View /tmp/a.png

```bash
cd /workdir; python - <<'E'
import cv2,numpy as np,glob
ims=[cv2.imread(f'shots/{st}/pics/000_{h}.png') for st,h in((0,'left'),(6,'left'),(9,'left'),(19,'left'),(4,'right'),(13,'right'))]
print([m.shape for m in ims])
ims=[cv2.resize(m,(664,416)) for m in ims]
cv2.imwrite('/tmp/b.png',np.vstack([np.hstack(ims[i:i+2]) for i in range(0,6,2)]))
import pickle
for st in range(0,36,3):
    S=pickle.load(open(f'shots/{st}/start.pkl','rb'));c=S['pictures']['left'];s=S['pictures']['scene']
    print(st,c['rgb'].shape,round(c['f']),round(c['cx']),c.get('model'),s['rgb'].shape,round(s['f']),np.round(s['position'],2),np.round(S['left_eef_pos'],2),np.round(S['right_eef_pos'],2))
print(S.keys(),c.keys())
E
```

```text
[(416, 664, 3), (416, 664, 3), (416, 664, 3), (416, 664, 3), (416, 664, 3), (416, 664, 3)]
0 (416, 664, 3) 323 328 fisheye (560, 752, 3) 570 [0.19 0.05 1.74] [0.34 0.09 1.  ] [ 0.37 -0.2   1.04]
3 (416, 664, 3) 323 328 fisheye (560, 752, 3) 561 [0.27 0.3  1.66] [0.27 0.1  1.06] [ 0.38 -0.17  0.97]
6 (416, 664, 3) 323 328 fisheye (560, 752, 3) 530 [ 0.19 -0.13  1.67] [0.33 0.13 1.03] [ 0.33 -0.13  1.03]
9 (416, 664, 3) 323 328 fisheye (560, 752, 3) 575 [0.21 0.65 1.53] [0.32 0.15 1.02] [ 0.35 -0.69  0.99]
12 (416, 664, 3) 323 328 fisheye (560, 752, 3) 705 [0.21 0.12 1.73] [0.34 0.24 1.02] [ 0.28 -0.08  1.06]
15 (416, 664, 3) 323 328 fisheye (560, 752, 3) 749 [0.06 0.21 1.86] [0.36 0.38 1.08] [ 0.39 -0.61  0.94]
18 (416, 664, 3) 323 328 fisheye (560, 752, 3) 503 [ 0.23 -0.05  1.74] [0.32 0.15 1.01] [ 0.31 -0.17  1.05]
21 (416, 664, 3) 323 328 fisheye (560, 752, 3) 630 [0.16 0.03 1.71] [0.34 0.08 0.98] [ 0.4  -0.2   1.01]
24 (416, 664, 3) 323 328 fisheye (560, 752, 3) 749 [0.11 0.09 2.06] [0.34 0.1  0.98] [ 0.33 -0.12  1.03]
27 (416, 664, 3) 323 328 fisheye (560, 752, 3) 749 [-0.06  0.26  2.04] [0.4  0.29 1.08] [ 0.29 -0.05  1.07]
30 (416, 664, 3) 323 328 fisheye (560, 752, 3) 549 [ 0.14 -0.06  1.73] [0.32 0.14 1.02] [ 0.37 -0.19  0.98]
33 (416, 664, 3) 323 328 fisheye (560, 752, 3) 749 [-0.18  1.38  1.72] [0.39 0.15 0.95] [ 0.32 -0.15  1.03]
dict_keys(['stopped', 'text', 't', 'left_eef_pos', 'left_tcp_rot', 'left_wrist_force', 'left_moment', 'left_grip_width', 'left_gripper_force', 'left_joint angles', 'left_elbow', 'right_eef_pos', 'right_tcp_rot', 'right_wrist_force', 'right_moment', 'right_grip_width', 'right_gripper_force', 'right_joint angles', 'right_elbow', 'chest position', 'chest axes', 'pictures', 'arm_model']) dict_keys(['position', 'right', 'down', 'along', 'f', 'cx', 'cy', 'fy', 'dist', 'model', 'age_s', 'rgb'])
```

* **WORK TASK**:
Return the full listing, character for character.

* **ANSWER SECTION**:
View /tmp/a.png

```bash
cd /workdir; python - <<'E'
import cv2,numpy as np,glob
ims=[cv2.imread(f'shots/{st}/pics/000_{h}.png') for st,h in((0,'left'),(6,'left'),(9,'left'),(19,'left'),(4,'right'),(13,'right'))]
print([m.shape for m in ims])
ims=[cv2.resize(m,(664,416)) for m in ims]
cv2.imwrite('/tmp/b.png',np.vstack([np.hstack(ims[i:i+2]) for i in range(0,6,2)]))
import pickle
for st in range(0,36,3):
    S=pickle.load(open(f'shots/{st}/start.pkl','rb'));c=S['pictures']['left'];s=S['pictures']['scene']
    print(st,c['rgb'].shape,round(c['f']),round(c['cx']),c.get('model'),s['rgb'].shape,round(s['f']),np.round(s['position'],2),np.round(S['left_eef_pos'],2),np.round(S['right_eef_pos'],2))
print(S.keys(),c.keys())
E
```

```text
[(416, 664, 3), (416, 664, 3), (416, 664, 3), (416, 664, 3), (416, 664, 3), (416, 664, 3)]
0 (416, 664, 3) 323 328 fisheye (560, 752, 3) 570 [0.19 0.05 1.74] [0.34 0.09 1.  ] [ 0.37 -0.2   1.04]
3 (416, 664, 3) 323 328 fisheye (560, 752, 3) 561 [0.27 0.3  1.66] [0.27 0.1  1.06] [ 0.38 -0.17  0.97]
6 (416, 664, 3) 323 328 fisheye (560, 752, 3) 530 [ 0.19 -0.13  1.67] [0.33 0.13 1.03] [ 0.33 -0.13  1.03]
9 (416, 664, 3) 323 328 fisheye (560, 752, 3) 575 [0.21 0.65 1.53] [0.32 0.15 1.02] [ 0.35 -0.69  0.99]
12 (416, 664, 3) 323 328 fisheye (560, 752, 3) 705 [0.21 0.12 1.73] [0.34 0.24 1.02] [ 0.28 -0.08  1.06]
15 (416, 664, 3) 323 328 fisheye (560, 752, 3) 749 [0.06 0.21 1.86] [0.36 0.38 1.08] [ 0.39 -0.61  0.94]
18 (416, 664, 3) 323 328 fisheye (560, 752, 3) 503 [ 0.23 -0.05  1.74] [0.32 0.15 1.01] [ 0.31 -0.17  1.05]
21 (416, 664, 3) 323 328 fisheye (560, 752, 3) 630 [0.16 0.03 1.71] [0.34 0.08 0.98] [ 0.4  -0.2   1.01]
24 (416, 664, 3) 323 328 fisheye (560, 752, 3) 749 [0.11 0.09 2.06] [0.34 0.1  0.98] [ 0.33 -0.12  1.03]
27 (416, 664, 3) 323 328 fisheye (560, 752, 3) 749 [-0.06  0.26  2.04] [0.4  0.29 1.08] [ 0.29 -0.05  1.07]
30 (416, 664, 3) 323 328 fisheye (560, 752, 3) 549 [ 0.14 -0.06  1.73] [0.32 0.14 1.02] [ 0.37 -0.19  0.98]
33 (416, 664, 3) 323 328 fisheye (560, 752, 3) 749 [-0.18  1.38  1.72] [0.39 0.15 0.95] [ 0.32 -0.15  1.03]
dict_keys(['stopped', 'text', 't', 'left_eef_pos', 'left_tcp_rot', 'left_wrist_force', 'left_moment', 'left_grip_width', 'left_gripper_force', 'left_joint angles', 'left_elbow', 'right_eef_pos', 'right_tcp_rot', 'right_wrist_force', 'right_moment', 'right_grip_width', 'right_gripper_force', 'right_joint angles', 'right_elbow', 'chest position', 'chest axes', 'pictures', 'arm_model']) dict_keys(['position', 'right', 'down', 'along', 'f', 'cx', 'cy', 'fy', 'dist', 'model', 'age_s', 'rgb'])
```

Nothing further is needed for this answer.